The discussion of return on investment introduces the time value of money and three methods for evaluating capital expenditures. The payback method measures how quickly an investment recoups its cost but ignores the time value of money. The net present value (NPV) method discounts future cash flows to their present worth and is the finance professional's preferred tool. The internal rate of return (IRR) method calculates the discount rate at which an investment breaks even in present-value terms. Using a three-investment comparison, the authors show that NPV and IRR can lead to different conclusions and that NPV should generally prevail when they conflict.

The section on working capital management ties the book's lessons together. Working capital, defined as current assets minus current liabilities, cycles through a business as cash becomes inventory, then receivables, then cash again.
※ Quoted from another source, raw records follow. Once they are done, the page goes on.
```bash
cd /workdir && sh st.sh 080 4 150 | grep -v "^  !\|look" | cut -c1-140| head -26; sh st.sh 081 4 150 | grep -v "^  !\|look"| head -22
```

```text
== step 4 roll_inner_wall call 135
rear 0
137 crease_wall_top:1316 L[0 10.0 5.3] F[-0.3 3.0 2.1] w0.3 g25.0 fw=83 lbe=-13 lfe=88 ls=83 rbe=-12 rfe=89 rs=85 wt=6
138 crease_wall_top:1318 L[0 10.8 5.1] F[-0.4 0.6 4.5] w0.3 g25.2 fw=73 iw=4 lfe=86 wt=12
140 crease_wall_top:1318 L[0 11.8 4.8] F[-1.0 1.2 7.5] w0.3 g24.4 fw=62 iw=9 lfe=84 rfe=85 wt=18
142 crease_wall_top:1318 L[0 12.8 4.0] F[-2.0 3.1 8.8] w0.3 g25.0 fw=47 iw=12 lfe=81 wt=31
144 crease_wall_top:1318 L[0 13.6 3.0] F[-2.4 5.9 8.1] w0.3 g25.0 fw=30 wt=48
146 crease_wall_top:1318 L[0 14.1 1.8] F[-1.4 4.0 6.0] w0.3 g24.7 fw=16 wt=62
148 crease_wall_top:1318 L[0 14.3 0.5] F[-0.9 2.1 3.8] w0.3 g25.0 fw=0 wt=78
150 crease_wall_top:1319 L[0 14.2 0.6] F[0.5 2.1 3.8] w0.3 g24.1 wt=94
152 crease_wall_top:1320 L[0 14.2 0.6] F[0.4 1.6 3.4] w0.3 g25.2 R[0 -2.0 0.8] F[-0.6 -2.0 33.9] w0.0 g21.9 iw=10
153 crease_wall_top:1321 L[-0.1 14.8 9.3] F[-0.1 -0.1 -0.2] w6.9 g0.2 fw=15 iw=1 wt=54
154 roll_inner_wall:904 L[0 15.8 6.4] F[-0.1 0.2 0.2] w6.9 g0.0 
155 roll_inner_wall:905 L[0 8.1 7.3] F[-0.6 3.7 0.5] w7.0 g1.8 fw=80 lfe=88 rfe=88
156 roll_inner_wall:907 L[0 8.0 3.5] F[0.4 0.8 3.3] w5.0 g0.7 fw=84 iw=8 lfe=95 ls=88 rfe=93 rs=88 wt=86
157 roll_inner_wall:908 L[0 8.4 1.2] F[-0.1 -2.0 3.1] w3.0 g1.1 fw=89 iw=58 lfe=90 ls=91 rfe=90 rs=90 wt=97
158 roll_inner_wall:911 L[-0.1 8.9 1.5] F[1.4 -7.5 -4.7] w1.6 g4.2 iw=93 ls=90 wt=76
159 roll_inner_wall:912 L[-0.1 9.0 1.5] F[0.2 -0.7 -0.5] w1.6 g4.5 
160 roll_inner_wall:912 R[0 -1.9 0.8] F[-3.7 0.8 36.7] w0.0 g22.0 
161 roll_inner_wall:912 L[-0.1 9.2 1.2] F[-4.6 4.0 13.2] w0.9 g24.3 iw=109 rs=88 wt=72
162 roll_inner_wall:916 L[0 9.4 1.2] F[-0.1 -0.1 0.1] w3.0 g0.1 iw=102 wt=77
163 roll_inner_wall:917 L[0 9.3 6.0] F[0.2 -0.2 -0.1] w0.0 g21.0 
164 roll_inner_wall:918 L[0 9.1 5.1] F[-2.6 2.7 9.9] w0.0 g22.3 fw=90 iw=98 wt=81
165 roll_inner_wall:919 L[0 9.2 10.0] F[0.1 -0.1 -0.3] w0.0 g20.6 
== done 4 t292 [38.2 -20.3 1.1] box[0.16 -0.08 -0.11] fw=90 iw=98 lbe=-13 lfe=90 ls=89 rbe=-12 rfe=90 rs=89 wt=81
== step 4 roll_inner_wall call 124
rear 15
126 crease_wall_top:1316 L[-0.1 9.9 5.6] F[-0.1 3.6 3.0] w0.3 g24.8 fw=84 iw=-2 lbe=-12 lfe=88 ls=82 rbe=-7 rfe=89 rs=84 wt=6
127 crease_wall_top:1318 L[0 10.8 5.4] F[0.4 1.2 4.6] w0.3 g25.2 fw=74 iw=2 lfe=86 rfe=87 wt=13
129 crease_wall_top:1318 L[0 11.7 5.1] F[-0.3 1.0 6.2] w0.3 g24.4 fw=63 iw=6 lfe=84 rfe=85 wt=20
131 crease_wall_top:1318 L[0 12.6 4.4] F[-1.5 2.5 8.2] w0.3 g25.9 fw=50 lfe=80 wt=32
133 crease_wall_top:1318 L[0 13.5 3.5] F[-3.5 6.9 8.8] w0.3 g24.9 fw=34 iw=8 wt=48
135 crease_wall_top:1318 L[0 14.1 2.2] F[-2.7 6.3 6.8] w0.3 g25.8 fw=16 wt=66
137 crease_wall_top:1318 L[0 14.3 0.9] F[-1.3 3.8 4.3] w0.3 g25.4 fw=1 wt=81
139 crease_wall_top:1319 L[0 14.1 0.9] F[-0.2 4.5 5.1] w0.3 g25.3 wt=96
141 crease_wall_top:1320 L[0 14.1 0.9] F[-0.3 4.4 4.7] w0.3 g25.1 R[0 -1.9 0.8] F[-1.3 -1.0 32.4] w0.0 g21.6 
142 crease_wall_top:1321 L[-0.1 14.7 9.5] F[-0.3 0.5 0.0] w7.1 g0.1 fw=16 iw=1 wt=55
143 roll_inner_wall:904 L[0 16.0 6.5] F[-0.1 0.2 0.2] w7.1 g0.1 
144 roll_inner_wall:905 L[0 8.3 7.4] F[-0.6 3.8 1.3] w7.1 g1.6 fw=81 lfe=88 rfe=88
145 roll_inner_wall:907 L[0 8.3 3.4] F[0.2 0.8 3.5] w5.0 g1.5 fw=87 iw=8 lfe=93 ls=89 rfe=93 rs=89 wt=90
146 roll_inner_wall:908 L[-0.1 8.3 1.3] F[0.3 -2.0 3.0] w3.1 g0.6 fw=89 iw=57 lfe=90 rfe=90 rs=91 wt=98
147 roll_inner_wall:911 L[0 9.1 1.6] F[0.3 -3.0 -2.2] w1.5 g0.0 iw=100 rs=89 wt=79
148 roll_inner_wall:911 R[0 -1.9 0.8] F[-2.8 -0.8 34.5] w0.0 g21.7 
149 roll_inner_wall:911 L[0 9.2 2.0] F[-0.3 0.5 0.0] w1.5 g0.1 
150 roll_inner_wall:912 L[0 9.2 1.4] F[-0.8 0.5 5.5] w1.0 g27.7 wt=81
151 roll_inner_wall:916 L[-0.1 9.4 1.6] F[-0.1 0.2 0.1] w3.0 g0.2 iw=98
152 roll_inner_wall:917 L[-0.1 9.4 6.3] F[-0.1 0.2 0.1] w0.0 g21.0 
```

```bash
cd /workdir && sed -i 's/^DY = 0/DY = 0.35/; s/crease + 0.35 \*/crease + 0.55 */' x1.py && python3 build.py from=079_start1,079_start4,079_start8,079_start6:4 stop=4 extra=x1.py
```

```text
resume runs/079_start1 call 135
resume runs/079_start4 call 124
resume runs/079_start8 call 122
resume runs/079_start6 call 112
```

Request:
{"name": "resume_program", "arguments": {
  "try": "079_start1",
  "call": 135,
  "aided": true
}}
The cash conversion cycle, calculated as days sales outstanding plus days in inventory minus days payable outstanding, measures how long a company's cash is tied up. The authors detail specific levers for improvement: reducing collection times, managing inventory to minimize frozen cash, and balancing prompt vendor payment against cash conservation.

The book concludes by arguing that financial intelligence should extend beyond the owner to all managers and employees. The authors cite research from the Center for Effective Organizations showing that sharing business performance information and training employees to understand the business were both positively correlated with productivity, customer satisfaction, and profitability. They describe open-book management, practiced at Setpoint Systems and other entrepreneurial companies, in which employees see the financials, understand what the numbers mean, and take responsibility for improving them. Finally, the authors outline four generic growth strategies: expanding the existing business, opening new locations, adding products and services, and acquiring other companies. Each demands distinct financial skills, and the authors stress that financial intelligence is essential for executing any of them well.